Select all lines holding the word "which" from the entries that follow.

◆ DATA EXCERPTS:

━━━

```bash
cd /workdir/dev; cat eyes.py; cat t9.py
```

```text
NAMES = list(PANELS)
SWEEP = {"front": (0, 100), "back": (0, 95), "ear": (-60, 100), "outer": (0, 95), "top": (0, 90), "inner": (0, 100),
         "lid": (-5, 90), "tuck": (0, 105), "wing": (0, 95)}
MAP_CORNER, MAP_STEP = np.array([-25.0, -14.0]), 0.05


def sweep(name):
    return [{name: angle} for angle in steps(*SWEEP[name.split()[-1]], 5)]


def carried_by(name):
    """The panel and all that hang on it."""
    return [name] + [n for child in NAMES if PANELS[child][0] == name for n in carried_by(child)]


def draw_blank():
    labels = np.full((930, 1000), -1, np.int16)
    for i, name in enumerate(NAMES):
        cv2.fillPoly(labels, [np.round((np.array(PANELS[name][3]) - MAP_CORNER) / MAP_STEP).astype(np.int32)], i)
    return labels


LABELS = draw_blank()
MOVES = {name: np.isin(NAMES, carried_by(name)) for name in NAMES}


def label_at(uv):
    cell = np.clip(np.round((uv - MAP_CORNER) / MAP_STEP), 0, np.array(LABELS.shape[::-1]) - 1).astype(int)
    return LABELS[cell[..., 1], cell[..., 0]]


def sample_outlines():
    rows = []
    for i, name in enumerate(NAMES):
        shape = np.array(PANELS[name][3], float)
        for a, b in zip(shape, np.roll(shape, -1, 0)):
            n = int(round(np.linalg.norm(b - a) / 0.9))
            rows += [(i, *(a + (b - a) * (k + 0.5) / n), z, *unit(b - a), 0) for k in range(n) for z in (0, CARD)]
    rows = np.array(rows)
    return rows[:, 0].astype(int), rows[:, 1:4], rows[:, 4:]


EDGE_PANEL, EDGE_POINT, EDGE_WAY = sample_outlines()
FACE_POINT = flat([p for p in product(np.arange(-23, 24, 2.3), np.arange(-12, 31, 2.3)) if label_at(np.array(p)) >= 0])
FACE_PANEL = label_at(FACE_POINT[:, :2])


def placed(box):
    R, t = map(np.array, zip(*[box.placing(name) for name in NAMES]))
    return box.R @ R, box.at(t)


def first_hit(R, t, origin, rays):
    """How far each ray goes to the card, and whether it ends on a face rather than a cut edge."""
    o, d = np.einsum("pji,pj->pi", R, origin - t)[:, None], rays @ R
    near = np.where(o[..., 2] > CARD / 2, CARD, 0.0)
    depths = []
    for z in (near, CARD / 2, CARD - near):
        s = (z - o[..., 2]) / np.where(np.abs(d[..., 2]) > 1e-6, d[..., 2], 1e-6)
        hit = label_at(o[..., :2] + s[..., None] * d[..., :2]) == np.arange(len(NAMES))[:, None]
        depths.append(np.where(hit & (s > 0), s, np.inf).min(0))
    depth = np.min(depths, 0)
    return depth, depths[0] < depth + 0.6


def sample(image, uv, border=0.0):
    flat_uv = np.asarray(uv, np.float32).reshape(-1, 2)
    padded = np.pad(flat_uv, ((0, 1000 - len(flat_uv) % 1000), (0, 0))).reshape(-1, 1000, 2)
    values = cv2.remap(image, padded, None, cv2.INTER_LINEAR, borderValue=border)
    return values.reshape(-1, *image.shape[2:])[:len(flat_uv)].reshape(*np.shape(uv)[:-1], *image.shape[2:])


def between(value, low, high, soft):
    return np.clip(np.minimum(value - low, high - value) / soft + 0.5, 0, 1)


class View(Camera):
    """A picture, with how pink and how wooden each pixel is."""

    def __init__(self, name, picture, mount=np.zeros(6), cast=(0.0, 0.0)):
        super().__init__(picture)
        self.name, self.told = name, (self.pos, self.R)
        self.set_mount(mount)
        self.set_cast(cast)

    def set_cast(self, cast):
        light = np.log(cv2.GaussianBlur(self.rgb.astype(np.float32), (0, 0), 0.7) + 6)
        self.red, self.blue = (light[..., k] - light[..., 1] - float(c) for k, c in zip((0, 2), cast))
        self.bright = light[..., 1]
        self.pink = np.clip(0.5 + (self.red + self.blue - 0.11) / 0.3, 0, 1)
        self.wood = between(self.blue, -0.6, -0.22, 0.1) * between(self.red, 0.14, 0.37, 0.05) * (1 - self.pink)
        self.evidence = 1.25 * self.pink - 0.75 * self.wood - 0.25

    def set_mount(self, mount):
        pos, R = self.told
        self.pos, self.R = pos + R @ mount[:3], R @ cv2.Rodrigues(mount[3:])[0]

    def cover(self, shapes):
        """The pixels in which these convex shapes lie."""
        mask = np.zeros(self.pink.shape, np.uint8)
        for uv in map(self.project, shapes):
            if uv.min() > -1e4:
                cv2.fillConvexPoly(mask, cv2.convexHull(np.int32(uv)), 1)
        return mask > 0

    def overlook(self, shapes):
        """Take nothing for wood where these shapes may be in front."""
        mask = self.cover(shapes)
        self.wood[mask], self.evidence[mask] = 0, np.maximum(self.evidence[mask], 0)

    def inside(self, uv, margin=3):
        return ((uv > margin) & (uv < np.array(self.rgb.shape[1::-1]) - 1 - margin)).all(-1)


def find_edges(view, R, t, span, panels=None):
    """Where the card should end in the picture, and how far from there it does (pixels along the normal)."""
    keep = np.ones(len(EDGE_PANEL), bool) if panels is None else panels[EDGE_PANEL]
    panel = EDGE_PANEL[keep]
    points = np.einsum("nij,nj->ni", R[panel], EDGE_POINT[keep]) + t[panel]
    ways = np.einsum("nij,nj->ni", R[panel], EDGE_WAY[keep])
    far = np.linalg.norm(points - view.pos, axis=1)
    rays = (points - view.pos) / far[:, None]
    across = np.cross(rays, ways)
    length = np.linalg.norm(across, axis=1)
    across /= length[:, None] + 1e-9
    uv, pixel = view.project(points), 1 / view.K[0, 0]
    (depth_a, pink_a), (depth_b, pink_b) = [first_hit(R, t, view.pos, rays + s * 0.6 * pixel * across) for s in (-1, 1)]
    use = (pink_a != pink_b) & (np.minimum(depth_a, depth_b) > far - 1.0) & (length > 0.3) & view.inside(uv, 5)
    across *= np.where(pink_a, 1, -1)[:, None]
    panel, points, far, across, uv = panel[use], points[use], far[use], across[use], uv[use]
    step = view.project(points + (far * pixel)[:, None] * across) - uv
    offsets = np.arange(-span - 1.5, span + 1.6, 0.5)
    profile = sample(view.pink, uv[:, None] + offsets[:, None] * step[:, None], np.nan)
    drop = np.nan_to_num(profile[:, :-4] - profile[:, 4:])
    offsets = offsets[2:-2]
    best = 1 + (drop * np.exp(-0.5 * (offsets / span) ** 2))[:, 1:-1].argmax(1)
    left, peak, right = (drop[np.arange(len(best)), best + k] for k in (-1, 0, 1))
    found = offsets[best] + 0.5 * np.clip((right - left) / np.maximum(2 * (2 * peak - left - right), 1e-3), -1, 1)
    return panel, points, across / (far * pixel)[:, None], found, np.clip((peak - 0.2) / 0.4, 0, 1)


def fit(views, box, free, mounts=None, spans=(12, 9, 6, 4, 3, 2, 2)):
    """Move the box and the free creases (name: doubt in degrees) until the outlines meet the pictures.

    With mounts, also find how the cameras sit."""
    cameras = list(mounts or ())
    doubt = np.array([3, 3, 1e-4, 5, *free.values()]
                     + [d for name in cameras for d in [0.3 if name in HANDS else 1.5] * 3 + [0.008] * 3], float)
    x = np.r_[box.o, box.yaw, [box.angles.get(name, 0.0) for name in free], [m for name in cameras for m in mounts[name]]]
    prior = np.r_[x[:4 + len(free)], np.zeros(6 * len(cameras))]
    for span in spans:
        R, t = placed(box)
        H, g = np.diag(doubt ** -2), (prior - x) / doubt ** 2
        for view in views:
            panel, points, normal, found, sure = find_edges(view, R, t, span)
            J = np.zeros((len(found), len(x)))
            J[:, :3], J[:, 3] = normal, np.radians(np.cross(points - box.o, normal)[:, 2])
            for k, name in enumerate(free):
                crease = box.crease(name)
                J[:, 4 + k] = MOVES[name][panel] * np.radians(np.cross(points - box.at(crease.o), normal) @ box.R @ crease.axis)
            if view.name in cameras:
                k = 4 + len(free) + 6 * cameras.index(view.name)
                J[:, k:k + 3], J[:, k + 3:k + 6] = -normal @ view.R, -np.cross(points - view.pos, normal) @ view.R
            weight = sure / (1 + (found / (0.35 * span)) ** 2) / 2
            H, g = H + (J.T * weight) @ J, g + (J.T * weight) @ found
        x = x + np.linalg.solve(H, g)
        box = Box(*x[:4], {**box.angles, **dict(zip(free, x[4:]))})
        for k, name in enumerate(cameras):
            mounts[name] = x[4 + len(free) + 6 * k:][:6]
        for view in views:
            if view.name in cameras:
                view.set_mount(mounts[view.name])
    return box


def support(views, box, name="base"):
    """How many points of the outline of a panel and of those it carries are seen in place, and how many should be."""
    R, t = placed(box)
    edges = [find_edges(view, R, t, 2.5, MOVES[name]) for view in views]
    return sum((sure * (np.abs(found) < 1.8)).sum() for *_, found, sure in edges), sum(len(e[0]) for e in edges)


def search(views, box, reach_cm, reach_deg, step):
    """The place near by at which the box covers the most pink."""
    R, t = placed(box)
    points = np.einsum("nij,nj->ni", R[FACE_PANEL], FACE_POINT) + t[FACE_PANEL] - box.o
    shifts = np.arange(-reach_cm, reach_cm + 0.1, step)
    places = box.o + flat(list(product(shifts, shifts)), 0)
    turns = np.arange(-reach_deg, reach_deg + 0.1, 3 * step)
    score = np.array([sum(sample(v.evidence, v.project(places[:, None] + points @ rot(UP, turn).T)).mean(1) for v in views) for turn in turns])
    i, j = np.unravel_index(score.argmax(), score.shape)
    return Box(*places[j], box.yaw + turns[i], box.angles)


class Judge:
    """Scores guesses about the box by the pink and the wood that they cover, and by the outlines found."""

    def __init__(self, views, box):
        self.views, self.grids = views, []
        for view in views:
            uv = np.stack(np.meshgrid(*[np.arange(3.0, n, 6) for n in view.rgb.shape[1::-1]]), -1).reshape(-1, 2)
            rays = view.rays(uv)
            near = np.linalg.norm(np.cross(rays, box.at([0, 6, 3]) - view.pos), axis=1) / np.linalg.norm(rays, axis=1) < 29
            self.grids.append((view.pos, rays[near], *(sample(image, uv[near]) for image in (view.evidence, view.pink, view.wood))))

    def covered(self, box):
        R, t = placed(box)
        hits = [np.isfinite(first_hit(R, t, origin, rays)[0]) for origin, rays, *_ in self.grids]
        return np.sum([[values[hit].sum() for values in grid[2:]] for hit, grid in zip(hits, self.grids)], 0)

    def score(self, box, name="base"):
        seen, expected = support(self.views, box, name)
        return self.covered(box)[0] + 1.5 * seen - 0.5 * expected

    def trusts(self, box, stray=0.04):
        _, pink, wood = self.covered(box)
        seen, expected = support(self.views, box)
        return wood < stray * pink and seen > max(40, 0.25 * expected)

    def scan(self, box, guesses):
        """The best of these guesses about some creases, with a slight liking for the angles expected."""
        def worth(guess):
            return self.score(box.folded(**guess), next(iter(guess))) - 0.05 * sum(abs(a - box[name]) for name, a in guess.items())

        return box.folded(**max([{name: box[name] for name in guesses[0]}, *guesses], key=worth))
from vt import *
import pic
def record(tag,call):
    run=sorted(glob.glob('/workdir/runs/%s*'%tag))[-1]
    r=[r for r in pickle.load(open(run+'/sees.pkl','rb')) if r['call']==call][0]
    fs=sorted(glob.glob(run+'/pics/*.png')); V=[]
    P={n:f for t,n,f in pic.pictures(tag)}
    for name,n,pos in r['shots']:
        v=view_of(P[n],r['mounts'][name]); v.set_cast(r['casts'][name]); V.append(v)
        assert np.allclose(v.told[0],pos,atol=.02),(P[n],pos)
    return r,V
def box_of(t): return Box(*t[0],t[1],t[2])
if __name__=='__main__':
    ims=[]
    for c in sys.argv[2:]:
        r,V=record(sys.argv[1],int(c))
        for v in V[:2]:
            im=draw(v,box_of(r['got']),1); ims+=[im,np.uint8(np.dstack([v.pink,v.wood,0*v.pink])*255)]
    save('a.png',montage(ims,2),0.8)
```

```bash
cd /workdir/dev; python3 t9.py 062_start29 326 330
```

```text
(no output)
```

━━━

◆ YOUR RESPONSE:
        """The pixels in which these convex shapes lie."""
    """The place near by at which the box covers the most pink."""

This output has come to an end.